Betlow and his St. Benedict’s teammates are the subjects of a new docuseries called Benedict Men, which not only follows their journey not as a state championship-contending basketball team, but also highlights their sense of brotherhood and personal struggles. Executive produced by Golden State Warriors guard Stephen Curry and directed by 11-time Emmy Award winner Jonathan Hock, Benedict Men was released on Sept. 21 on the streaming platform Quibi. 

Initially pitched to him by prominent film producer Mark Ciardi, Hock said the different personalities, challenges and backgrounds of the St. Benedicts players — who hail from seven different nations — were especially intriguing to him.

Filmed in 2018 during Betlow’s senior season, Hock said the docuseries carries messages that are especially important today with the prevalence of the Black Lives Matter movement.

 Hock said Black lives have always mattered at St. Benedict’s and said the school was essentially founded to prove that Black lives matter. 

“(Systematic injustice) was happening before George Floyd and Breonna Taylor and when much of the rest of the country began to wake up to this raging social injustice we have here, they were wide awake already at St. Benedict’s,” Hock said.
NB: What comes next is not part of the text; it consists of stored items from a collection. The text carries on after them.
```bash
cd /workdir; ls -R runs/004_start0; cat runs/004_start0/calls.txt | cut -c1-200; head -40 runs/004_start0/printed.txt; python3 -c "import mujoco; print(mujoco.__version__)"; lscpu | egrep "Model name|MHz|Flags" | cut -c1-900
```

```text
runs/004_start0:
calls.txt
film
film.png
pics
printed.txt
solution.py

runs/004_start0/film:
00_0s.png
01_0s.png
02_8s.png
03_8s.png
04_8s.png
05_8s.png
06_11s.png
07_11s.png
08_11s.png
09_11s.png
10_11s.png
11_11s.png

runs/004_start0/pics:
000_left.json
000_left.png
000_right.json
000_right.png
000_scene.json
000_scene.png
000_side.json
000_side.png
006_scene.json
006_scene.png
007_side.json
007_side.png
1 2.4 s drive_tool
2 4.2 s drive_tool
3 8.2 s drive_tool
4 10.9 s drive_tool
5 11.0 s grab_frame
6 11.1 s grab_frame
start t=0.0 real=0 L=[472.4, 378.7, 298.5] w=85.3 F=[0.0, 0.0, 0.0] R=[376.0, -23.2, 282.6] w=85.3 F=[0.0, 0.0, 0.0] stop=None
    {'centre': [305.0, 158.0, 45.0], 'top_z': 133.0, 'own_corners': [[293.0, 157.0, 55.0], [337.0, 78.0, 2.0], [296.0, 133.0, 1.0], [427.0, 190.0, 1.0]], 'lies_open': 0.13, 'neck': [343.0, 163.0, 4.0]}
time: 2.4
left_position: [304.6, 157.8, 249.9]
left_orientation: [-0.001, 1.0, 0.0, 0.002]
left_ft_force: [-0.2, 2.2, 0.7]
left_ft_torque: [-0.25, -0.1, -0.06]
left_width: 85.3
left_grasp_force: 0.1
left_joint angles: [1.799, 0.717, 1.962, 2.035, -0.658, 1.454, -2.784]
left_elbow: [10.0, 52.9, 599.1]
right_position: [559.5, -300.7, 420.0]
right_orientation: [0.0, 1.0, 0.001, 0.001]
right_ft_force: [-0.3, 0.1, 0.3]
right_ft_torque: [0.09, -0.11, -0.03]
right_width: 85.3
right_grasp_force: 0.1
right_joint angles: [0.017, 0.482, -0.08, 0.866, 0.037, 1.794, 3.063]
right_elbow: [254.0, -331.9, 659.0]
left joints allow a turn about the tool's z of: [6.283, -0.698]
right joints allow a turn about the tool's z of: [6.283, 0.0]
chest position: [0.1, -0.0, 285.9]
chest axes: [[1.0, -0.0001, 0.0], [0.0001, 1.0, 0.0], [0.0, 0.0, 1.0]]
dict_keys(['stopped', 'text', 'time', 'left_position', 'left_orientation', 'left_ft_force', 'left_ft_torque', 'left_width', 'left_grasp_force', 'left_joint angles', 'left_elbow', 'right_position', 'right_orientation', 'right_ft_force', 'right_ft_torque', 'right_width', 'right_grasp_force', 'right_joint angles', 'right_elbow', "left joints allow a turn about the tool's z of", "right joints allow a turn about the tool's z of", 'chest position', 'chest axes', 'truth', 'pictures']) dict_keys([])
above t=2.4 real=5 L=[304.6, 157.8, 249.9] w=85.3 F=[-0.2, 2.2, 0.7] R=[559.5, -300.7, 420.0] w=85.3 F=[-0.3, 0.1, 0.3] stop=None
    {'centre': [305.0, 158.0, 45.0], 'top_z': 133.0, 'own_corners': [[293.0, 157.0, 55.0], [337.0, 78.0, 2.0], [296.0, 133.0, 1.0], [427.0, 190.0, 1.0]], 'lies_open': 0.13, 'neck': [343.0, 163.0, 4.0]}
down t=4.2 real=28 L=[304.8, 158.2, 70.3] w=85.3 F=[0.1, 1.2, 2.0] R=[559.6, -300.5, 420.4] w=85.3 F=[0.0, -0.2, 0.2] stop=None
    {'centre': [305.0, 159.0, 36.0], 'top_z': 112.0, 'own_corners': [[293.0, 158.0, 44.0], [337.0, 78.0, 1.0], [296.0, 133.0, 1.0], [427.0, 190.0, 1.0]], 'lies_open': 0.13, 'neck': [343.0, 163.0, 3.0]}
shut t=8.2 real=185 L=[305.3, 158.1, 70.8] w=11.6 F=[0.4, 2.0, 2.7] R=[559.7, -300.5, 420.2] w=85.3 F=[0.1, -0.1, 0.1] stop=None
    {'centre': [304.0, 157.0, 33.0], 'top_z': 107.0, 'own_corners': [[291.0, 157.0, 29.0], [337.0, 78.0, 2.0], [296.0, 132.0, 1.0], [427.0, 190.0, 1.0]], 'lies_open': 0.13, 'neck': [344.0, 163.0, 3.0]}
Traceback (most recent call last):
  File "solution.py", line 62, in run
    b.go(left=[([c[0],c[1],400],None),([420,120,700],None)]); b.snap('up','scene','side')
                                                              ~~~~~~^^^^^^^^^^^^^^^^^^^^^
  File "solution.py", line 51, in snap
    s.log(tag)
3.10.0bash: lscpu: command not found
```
Through the work of St. Benedict’s headmaster Edwin Leahy, Betlow said, the institution gives a platform and a voice to everyone who comes to the school, and most importantly members of the African American community. 

Betlow and St. Benedict’s men’s basketball head coach Mark Taylor said while the filming process — which lasted around nine months — was hectic and overwhelming at times, they both took positive experiences from it and hope viewers of the docuseries will be able to see the importance of its message.

Betlow said the community and brotherhood of St. Benedict’s influenced by Leahy, as conveyed in the docuseries, has helped shape him as a person.

“We would come together every morning (for morning convocation), and I would hug a Muslim to my left and hug a Christian to my right, they could be any different skin color, and I would be happy I was there singing the songs in the morning,” Betlow said. “I just wanted to be part of the group.” 

Taylor, who knew Betlow before he attended St. Benedict’s through a family connection, vividly remembers sitting down with Betlow’s family to discuss making the transition to St. Benedict’s.

Betlow spent his sophomore season at high school basketball powerhouse Montverde Academy in Florida. It didn’t work out the way he had planned, and that’s when he got in touch with Taylor. Unsure if he wanted to come home or not, Betlow’s eventual decision to go to St. Benedict’s is a choice he is happy he made.

“He was a leader in so many ways, but in the same token had to fight and claw to get the respect of the other players on the team when he came in,” Taylor said. “He wound up starting for two years, and the first year was tough on Jake (Betlow) because some of the guys didn’t think he deserved to start, and he went back and forth that first year. He grew into a terrific young man, I think emotionally and socially.” 

Fully embracing and buying into the philosophies the school emphasizes, Betlow said St. Benedict’s is everything society should strive to be. 

“It is on a small scale what this nation needs to do, just acceptance, equality, ‘whatever hurts my brother hurts me,’” Betlow said. “Everybody is my brother, everyone is my sister. There is no superior group. It is really prevalent right now.”